US CPI came in slightly higher than expected, raising chances that the Fed might keep rates high for longer following a week featuring dovish Fed talk from rising yields. The rise in the greenback was seen ending the recent risk rally.
Chart: AUDUSD
In September, US CPI data showed a slight 10bps increase in both monthly and yearly inflation rates to 0.4% and 3.7%, respectively. Although Core aligned with expectations, the likelihood of the Fed maintaining a “high for longer” approach increased due to rising shelter costs, particularly a 0.5% spike in rental costs. The dollar index soared 0.86%, pushing higher against the Japanese yen to recapture 150, sparking concerns of a BOJ intervention. 149 is expected support. Meanwhile, Initial Jobless claims came in largely in line with expectations, while on the auction front, the 30-year bond pool disappointed.
The US imposed sanctions on owners of tankers carrying Russian oil priced above the price cap of $60/bbl. It follows an oil and gas cooperation deal between Iran and Russia, presumably aiming to undermine sanctions. WTI firmed up due to OPEC’s more optimistic forecast than the IEA, but a large EIA inventory build of 10.2M bbl and OPEC’s increased production saw crude giving back nearly all gains. It closed the session at $83.50/bbl, with the next levels seen at $86 and $81.50 a barrel.
ECB policymakers Francois Villeroy (France) and Yannis Stournaras (Greece) expressed optimism about inflation returning to 2% without further tightening. Minutes from the last meeting showed that the bank’s models suggest that a deposit rate of 3.75 to 4% could bring inflation back to 2% if maintained for a sufficient period, implying the ECB may be done hiking. Pressured by a stronger dollar, EUR/USD ended its 6-day streak at 1.0640, with next support expected below or at $1.05.

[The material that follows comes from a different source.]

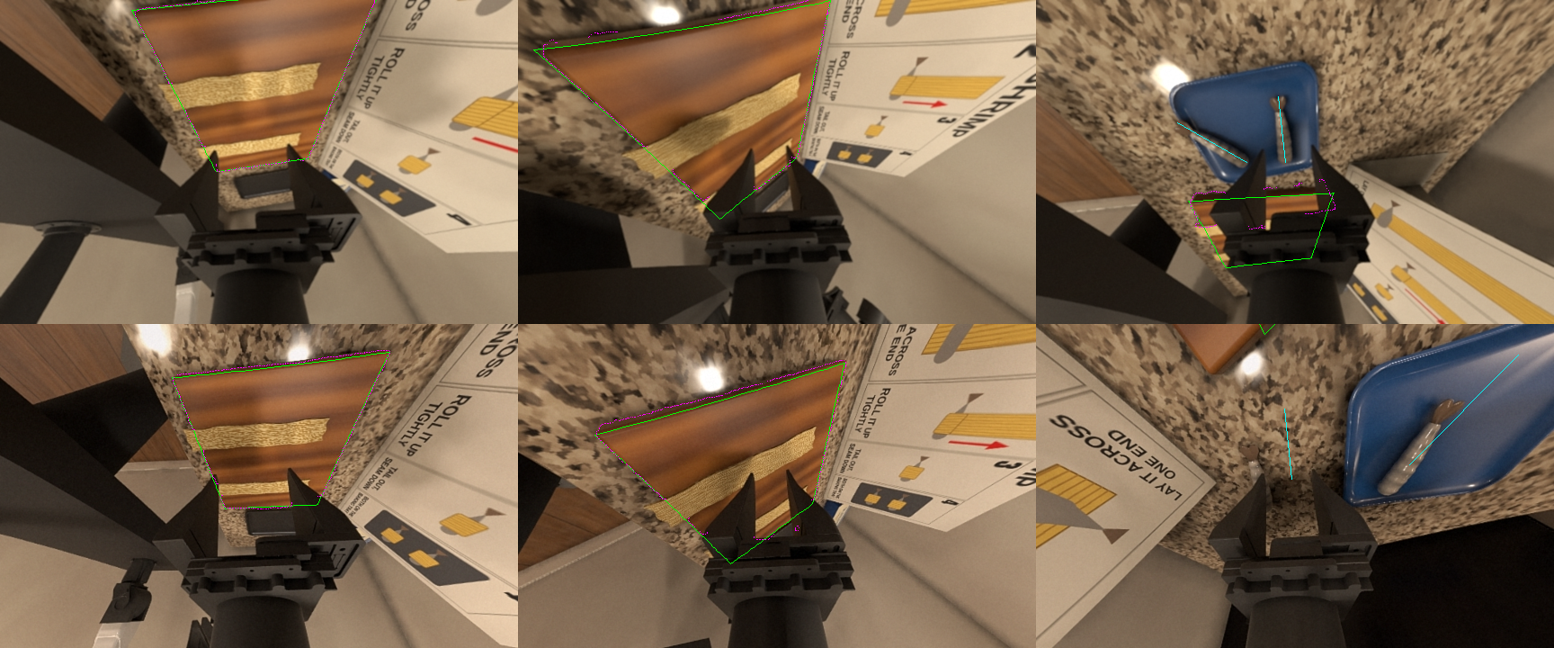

A stronger dollar affected several currencies, including the Australian dollar, with rising US yields seen AUD/USD 1.5% day on Thursday. China’s CPI contributed to the drop as it fell below expectations of a 0.2% increase, falling flat. Exports also showed weakness at 6.2% versus 7.6% compared to last year, while imports have not shown a positive growth since September last year. The move from 0.6414 to 0.6313 could continue if bears take over 0.6286, with some respite towards 0.6364 possible.